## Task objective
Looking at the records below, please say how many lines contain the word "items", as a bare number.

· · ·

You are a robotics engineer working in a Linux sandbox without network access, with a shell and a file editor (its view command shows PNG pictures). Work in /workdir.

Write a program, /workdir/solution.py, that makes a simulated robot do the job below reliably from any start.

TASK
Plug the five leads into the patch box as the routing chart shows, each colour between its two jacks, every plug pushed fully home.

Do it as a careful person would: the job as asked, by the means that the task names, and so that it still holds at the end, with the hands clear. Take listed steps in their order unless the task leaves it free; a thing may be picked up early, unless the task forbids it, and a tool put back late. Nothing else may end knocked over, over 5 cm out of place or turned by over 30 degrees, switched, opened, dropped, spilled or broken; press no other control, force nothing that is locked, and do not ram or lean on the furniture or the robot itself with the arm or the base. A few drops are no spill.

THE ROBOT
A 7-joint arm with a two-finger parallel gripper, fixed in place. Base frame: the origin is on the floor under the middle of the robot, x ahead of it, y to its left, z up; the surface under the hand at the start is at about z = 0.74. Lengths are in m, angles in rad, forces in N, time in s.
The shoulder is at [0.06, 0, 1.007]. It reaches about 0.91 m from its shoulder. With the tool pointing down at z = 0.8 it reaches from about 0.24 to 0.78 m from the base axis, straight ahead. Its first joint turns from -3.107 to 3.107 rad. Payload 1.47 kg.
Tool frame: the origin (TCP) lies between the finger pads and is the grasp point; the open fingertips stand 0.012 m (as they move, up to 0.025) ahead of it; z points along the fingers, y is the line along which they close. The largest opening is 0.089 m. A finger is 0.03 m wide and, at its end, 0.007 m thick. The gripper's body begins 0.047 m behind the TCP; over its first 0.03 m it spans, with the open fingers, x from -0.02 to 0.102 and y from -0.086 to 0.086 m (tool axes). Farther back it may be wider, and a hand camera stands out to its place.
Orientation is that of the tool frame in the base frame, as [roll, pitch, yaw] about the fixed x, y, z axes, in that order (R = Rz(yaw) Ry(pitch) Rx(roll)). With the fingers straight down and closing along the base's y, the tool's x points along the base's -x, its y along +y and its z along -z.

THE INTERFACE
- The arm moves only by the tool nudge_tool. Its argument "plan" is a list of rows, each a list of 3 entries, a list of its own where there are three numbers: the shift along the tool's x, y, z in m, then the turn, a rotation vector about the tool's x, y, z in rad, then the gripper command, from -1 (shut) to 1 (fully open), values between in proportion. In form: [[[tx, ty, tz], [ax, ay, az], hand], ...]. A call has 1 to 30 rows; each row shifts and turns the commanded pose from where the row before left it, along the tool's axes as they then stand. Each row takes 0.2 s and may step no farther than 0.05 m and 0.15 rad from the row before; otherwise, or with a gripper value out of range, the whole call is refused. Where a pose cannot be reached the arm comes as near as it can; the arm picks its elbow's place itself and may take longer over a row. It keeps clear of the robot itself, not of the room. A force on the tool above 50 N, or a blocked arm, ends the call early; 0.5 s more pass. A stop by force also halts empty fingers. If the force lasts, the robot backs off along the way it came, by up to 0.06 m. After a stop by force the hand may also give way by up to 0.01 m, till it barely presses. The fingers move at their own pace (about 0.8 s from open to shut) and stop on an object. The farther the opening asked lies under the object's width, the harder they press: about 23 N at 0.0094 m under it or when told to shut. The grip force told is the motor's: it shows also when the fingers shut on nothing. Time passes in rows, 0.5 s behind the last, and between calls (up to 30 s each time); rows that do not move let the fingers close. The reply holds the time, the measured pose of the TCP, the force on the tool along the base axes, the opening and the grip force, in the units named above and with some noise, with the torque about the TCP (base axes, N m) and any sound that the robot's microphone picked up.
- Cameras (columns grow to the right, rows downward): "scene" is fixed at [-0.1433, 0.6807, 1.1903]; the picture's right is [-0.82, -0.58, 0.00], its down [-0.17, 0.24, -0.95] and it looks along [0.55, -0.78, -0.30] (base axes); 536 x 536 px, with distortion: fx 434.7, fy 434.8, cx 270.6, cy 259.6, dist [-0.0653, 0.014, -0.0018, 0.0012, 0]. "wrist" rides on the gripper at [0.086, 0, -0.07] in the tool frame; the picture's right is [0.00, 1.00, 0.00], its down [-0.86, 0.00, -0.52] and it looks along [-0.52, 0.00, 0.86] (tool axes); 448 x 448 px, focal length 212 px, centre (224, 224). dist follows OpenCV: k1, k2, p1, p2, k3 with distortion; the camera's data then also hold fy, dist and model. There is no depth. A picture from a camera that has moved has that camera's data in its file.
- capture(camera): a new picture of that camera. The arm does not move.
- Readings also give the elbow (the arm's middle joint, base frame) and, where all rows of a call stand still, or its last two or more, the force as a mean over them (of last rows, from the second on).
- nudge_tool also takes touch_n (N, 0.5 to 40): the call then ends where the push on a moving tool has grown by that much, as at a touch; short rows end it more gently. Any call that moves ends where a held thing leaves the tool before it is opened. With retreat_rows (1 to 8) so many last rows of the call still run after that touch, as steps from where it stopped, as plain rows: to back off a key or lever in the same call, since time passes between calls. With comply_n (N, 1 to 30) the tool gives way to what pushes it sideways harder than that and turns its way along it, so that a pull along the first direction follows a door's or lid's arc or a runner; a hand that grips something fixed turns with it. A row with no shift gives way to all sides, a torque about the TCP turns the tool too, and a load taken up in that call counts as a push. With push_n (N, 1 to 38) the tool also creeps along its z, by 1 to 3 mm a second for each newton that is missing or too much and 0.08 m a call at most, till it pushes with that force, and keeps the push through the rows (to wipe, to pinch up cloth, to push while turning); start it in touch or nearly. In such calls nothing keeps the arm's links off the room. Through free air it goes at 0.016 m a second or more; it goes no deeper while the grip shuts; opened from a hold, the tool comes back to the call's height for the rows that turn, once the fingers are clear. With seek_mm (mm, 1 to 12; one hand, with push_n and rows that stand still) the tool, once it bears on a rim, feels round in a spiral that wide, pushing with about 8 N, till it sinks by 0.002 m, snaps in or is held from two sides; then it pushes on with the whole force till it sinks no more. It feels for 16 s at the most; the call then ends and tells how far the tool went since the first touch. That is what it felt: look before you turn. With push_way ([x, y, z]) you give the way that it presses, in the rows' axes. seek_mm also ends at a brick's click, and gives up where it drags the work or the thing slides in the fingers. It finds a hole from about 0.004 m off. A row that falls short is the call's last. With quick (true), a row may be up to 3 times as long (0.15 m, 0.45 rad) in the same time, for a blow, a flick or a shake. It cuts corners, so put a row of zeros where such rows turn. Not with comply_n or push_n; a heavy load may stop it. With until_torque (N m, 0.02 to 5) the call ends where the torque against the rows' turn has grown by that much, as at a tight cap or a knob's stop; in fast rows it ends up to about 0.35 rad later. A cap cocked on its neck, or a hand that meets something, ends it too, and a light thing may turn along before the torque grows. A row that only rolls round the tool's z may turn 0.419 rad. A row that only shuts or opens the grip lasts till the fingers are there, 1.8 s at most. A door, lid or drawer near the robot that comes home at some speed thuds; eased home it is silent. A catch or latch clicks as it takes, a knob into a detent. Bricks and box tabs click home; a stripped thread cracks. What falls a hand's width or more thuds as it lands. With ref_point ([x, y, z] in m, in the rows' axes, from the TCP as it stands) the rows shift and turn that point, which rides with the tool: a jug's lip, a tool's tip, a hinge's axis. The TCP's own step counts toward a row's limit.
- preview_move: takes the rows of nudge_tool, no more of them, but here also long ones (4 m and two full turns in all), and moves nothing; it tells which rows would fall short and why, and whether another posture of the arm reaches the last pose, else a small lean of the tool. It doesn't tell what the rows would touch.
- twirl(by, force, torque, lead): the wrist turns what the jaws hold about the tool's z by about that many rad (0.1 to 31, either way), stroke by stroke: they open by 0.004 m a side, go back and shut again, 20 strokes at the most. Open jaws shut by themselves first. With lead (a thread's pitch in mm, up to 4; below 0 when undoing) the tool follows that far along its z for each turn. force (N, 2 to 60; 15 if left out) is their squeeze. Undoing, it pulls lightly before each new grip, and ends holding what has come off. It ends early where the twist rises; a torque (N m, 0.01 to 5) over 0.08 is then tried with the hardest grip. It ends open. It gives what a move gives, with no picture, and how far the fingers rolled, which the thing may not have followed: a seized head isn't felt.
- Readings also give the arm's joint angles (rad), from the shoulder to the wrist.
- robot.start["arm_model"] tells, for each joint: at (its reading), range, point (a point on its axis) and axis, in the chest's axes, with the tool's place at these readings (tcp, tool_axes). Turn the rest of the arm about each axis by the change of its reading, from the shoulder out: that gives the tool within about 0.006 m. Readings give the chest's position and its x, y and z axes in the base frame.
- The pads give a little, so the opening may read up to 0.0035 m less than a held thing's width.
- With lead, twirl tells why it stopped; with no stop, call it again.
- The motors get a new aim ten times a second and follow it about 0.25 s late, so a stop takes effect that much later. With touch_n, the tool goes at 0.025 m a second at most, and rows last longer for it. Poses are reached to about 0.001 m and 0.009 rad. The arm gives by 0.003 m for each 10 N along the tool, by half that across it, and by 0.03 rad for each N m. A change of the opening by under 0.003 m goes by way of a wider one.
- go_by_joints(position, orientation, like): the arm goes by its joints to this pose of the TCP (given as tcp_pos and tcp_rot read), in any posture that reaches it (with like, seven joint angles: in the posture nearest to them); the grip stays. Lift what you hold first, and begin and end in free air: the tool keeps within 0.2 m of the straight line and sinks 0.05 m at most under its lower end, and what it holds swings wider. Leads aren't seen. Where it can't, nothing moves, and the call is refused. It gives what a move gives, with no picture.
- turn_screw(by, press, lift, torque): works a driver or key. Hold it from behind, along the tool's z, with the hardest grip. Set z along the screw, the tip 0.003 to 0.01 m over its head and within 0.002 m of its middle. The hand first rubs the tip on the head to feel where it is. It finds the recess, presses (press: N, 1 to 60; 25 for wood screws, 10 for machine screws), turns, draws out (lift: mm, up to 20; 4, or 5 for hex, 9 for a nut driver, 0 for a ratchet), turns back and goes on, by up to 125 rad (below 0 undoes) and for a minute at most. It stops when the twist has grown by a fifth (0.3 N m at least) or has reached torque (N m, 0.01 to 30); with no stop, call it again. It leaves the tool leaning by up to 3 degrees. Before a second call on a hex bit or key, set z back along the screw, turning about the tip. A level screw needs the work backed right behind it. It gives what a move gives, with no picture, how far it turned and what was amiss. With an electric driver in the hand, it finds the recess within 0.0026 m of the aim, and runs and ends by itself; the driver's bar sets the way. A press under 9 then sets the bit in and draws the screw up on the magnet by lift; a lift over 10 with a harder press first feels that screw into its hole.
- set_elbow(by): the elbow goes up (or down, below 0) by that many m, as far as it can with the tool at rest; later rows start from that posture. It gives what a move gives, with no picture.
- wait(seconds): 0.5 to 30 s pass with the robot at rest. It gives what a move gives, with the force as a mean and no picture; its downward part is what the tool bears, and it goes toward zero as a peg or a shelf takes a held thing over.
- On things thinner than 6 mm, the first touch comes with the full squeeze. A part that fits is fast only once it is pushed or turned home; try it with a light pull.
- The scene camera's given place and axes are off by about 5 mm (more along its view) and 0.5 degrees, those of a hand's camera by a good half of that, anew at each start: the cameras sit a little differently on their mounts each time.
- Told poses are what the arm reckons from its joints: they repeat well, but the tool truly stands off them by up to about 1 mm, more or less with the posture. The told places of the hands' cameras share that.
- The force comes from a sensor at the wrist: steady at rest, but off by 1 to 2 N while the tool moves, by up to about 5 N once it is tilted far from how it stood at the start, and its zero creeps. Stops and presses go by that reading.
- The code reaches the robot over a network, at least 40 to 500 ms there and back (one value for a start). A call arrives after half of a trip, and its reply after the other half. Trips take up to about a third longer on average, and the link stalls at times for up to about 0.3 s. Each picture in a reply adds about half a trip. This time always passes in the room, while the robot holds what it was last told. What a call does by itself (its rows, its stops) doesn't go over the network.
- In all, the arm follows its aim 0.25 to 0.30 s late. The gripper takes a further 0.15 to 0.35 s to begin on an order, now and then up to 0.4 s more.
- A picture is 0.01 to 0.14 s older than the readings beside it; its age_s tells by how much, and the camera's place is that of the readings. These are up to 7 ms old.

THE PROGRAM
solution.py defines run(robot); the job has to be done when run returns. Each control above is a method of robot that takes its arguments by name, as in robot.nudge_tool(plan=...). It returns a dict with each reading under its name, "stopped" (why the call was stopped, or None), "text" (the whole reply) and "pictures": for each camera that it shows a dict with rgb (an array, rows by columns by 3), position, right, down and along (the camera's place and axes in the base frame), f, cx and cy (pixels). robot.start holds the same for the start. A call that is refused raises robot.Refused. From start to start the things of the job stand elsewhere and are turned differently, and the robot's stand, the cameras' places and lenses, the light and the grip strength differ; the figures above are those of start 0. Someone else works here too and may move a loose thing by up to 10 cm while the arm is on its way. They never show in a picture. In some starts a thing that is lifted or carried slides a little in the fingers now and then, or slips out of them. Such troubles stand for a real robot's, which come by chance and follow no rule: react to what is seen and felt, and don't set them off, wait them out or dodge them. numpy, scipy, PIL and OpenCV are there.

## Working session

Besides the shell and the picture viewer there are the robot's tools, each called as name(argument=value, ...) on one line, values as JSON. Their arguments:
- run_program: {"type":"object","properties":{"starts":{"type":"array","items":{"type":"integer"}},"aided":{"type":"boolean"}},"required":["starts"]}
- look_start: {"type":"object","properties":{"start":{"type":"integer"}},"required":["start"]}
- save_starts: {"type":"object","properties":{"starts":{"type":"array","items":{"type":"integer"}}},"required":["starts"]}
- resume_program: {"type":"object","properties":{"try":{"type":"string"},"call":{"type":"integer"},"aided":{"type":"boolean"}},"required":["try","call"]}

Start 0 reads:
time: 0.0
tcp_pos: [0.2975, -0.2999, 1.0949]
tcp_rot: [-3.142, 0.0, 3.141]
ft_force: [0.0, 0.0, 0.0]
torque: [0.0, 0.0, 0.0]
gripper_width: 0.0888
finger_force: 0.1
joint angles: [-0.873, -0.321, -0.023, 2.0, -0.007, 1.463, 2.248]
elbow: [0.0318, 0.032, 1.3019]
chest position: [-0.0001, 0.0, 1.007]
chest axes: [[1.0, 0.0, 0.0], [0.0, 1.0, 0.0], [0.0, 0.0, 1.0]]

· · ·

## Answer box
2